Parecem-me contactos a mais e alguns pouco ajustados e só invoco casos recentes. Não vejo qual é a mais-valia para a solução dos graves problemas de pandemia e económicos que o país atravessa. Muita desta sofreguidão do Presidente em aparecer na primeira fila perturba o ambiente e cria ruído desnecessário.

Muitos comentadores dizem ah! Marcelo Rebelo de Sousa é mesmo assim, sempre se intrometeu em demasia em áreas que não são da sua alçada. Estes factos revelam isso, condicionam a gestão do Governo e de algum modo desprestigiam a sua acção.

Em problemas fundamentais impede mesmo a iniciativa governamental. Temos o caso da regionalização do território que o Governo admitiu não avançar porque o Senhor Presidente veta.

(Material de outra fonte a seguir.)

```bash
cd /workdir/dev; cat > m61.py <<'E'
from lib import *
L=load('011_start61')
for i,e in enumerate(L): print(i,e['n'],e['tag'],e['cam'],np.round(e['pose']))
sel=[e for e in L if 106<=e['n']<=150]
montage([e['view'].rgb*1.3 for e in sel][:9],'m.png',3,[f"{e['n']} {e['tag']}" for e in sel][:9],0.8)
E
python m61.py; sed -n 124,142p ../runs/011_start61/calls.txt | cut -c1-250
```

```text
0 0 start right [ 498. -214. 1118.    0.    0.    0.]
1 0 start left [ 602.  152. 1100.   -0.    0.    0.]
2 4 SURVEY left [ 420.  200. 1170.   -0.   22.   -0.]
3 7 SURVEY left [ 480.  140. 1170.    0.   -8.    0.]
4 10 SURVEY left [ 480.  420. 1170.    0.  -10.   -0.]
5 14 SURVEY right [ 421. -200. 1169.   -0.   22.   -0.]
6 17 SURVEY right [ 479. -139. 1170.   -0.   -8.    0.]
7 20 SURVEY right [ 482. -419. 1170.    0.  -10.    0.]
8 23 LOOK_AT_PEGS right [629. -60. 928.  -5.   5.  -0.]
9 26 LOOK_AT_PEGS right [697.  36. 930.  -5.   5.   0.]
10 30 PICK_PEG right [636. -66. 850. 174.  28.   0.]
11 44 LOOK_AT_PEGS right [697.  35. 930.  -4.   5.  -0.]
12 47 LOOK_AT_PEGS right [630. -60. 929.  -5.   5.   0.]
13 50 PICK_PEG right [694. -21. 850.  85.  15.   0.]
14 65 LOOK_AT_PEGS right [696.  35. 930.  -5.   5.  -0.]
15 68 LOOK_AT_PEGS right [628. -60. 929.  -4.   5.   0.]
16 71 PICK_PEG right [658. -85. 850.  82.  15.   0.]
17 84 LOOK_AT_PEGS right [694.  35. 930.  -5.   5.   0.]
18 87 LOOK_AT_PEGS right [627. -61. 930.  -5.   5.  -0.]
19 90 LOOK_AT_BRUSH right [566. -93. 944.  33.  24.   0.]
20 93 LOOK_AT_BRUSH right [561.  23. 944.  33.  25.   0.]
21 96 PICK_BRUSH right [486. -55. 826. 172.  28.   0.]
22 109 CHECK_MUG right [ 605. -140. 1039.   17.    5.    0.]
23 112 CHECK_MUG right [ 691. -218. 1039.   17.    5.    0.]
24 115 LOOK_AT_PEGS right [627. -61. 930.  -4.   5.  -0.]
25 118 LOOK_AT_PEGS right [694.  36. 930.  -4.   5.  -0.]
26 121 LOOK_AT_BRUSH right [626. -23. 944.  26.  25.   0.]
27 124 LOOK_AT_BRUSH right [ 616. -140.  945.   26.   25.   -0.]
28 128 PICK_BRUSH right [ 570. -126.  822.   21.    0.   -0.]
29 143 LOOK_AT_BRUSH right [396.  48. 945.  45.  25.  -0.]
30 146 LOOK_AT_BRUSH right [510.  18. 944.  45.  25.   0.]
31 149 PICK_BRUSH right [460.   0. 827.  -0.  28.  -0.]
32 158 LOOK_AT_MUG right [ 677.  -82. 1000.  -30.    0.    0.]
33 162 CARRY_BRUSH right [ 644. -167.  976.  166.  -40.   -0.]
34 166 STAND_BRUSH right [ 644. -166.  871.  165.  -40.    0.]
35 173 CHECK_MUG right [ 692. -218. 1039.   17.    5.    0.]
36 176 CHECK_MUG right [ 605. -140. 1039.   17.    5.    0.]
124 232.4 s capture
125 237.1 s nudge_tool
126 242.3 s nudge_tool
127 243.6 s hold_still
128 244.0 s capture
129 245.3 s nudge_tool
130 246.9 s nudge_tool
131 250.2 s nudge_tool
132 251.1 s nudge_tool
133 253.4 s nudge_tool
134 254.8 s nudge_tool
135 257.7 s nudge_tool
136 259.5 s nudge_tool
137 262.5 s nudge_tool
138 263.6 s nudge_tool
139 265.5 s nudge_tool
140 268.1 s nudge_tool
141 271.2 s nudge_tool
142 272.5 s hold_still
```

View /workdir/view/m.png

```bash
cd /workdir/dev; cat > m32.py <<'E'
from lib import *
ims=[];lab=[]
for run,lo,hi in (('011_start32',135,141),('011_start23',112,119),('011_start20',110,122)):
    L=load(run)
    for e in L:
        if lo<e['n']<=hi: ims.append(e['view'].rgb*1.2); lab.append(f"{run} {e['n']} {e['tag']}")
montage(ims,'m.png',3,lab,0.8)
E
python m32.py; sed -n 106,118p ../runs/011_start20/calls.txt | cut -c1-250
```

No meio disto tudo, quero deixar expresso que defendo a cooperação entre os órgãos de soberania no sentido de fazer avançar o País, mas com o devido respeito das áreas de competência de cada um. Uma coisa é a política de influência e a concertação de acção, outra bem diferente é a intromissão e a publicitação de tudo para colher os dividendos e a apropriação da parte boa.

Este “bloco central”, em que de algum modo o País se move, distorce francamente a realidade social e política, gera instabilidade, aprofunda as fragilidades existentes e tende a inclinar os seus destinos em sentido divergente do rumo actual.

O autor escreve de acordo com a antiga ortografia.